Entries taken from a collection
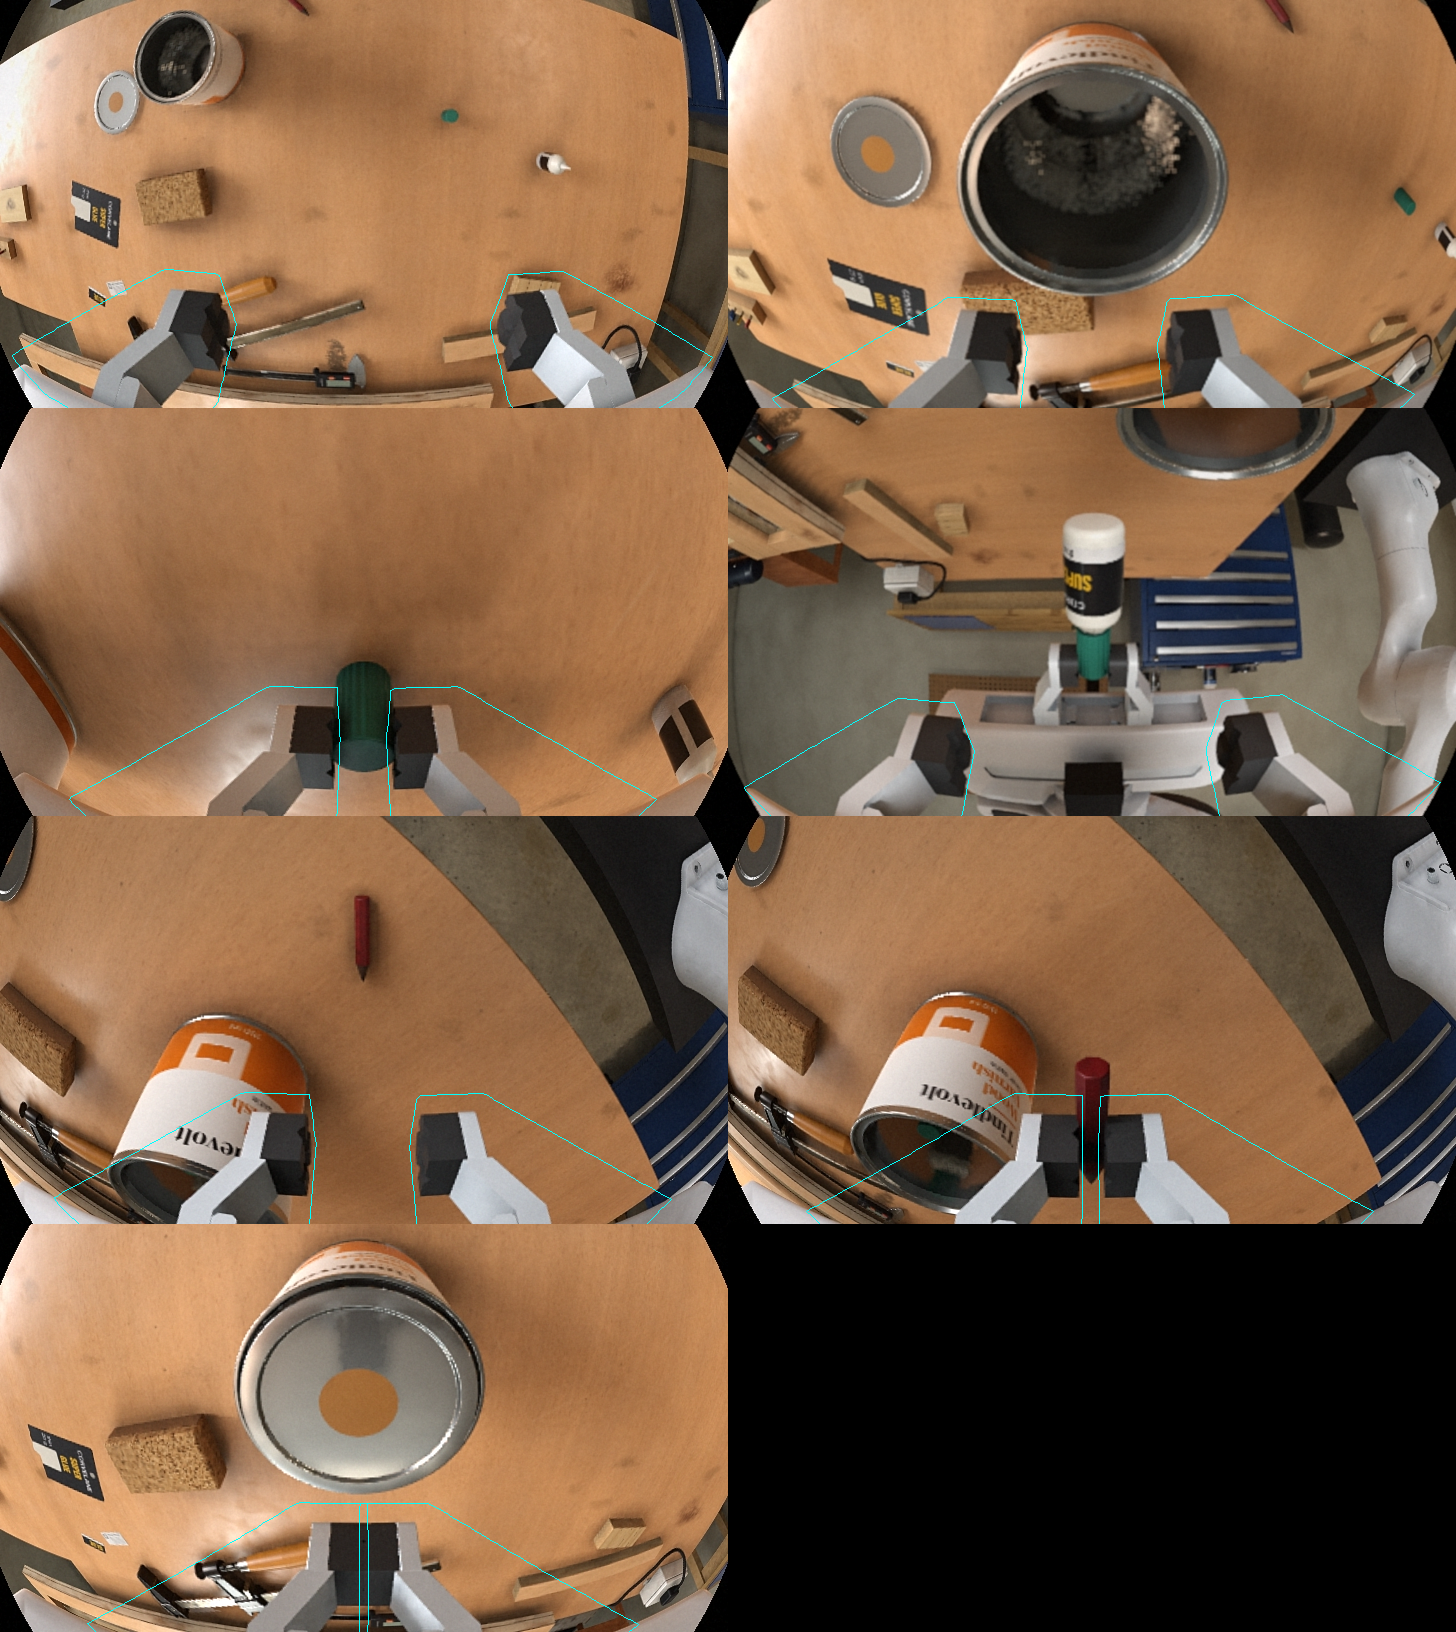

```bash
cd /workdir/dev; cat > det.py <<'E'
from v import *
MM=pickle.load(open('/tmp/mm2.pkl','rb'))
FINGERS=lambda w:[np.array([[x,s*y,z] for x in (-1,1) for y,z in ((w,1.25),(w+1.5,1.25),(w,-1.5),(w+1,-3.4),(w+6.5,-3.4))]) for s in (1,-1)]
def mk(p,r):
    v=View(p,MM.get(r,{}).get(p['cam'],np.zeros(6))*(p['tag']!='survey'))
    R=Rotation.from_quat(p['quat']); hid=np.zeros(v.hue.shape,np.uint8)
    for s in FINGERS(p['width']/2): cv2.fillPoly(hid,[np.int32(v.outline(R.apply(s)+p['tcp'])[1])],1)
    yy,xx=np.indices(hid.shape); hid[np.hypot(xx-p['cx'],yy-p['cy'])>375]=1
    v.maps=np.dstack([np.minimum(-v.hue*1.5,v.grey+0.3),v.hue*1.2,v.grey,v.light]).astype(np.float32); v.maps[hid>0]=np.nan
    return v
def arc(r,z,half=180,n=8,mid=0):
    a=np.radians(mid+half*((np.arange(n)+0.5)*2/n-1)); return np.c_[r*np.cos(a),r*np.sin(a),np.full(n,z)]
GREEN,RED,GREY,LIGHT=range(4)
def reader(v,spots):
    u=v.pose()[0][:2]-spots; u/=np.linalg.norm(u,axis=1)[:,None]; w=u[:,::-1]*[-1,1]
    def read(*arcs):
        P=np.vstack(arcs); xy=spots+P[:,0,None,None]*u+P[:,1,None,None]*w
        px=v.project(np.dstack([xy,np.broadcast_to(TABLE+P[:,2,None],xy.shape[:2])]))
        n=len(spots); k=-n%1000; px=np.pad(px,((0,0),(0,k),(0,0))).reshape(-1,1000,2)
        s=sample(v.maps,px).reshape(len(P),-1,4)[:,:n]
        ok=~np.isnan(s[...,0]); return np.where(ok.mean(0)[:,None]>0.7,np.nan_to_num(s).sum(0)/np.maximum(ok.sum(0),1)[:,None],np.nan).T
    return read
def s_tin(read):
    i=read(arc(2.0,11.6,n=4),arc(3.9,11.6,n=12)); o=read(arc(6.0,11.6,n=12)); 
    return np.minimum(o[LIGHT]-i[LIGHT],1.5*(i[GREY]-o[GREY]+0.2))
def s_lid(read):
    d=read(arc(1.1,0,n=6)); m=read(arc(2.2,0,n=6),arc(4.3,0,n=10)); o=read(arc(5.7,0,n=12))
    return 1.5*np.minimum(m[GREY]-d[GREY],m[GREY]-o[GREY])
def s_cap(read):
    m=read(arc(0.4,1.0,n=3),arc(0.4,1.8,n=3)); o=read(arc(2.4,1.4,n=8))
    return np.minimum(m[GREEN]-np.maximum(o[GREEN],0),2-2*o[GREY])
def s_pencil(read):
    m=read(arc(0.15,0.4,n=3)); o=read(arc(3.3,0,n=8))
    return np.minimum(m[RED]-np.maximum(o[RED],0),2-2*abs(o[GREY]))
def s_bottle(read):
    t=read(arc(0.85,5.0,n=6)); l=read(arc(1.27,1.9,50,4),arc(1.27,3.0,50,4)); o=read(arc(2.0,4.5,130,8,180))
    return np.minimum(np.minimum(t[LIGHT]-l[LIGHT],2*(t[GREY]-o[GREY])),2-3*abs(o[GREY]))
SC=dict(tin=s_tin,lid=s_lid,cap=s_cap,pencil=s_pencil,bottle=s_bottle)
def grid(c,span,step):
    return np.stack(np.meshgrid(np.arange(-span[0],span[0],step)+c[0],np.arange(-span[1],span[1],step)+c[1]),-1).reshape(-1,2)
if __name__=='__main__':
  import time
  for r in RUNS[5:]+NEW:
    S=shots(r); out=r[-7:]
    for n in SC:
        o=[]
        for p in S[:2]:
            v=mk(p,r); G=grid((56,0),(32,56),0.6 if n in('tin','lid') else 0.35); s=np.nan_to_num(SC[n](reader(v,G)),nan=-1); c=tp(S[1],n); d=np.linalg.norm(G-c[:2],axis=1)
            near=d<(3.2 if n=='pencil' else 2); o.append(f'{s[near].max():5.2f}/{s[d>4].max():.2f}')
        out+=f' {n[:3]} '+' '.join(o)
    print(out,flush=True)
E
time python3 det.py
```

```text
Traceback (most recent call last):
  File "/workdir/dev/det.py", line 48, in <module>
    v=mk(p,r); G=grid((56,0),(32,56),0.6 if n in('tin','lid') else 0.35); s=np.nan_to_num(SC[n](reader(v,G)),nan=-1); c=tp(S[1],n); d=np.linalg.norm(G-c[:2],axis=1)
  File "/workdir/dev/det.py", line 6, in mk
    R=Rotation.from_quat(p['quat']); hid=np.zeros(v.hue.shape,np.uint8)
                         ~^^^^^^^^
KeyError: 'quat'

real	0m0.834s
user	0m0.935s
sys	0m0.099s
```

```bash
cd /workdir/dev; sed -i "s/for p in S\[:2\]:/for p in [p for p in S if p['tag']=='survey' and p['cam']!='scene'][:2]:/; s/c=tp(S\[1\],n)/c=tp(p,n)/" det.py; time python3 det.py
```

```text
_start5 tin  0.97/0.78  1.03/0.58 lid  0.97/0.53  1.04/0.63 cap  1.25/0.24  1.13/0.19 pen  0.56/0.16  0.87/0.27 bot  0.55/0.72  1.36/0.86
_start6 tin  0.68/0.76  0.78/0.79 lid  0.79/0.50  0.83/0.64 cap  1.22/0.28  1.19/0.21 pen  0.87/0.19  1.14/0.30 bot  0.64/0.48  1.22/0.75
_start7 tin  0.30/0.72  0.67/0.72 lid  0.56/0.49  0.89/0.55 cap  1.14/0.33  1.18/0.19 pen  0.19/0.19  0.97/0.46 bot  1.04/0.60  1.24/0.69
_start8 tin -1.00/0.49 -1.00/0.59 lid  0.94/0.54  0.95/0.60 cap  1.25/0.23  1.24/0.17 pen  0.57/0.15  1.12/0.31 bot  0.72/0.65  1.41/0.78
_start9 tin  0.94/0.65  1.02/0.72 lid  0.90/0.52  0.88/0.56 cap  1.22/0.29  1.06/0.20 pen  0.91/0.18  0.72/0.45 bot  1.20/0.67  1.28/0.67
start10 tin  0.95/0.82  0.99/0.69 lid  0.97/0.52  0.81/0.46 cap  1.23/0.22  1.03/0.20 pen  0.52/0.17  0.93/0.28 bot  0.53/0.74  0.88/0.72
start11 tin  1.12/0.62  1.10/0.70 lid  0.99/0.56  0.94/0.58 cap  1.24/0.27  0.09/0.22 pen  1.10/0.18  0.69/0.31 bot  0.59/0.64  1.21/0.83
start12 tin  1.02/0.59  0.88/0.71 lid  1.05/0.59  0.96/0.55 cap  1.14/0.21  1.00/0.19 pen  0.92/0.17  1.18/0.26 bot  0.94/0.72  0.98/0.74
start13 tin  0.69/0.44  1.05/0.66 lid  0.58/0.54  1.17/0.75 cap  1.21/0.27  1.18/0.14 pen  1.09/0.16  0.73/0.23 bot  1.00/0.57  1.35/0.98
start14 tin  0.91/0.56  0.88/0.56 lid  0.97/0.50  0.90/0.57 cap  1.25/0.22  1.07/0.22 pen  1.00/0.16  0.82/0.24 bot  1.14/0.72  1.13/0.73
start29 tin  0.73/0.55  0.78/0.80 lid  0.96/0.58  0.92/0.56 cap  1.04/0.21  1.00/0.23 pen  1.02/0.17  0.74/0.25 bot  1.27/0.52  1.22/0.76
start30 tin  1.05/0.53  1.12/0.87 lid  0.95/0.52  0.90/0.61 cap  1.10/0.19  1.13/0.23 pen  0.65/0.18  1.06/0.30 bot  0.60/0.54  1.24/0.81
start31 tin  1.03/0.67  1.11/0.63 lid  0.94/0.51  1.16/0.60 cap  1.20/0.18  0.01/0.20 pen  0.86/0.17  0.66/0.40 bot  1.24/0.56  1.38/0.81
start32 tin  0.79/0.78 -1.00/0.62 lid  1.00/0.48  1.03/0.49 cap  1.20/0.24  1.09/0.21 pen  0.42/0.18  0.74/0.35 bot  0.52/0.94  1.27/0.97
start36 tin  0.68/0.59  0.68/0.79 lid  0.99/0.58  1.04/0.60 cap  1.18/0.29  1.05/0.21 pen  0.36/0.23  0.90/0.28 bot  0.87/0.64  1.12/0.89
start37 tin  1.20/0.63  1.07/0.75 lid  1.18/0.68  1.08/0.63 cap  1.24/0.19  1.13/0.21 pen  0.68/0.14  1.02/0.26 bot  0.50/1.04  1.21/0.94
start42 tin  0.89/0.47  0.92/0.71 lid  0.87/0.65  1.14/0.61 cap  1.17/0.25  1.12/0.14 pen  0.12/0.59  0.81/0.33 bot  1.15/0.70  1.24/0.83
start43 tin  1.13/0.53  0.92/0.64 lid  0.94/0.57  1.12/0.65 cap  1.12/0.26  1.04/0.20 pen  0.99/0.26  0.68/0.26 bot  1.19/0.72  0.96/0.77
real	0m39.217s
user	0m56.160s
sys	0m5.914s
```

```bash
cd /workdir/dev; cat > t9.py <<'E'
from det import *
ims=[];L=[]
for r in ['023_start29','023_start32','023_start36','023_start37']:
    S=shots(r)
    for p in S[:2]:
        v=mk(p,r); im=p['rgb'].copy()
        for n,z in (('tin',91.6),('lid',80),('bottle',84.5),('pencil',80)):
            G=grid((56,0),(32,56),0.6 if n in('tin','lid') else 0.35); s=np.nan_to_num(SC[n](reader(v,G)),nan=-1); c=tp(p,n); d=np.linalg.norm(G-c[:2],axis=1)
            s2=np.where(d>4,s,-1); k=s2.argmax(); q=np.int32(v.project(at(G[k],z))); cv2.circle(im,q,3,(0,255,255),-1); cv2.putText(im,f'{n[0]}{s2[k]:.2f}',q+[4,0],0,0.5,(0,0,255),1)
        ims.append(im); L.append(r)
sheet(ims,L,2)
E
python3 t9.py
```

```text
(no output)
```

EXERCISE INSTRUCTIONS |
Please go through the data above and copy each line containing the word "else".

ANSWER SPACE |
            v=mk(p,r); G=grid((56,0),(32,56),0.6 if n in('tin','lid') else 0.35); s=np.nan_to_num(SC[n](reader(v,G)),nan=-1); c=tp(S[1],n); d=np.linalg.norm(G-c[:2],axis=1)
            near=d<(3.2 if n=='pencil' else 2); o.append(f'{s[near].max():5.2f}/{s[d>4].max():.2f}')
    v=mk(p,r); G=grid((56,0),(32,56),0.6 if n in('tin','lid') else 0.35); s=np.nan_to_num(SC[n](reader(v,G)),nan=-1); c=tp(S[1],n); d=np.linalg.norm(G-c[:2],axis=1)
            G=grid((56,0),(32,56),0.6 if n in('tin','lid') else 0.35); s=np.nan_to_num(SC[n](reader(v,G)),nan=-1); c=tp(p,n); d=np.linalg.norm(G-c[:2],axis=1)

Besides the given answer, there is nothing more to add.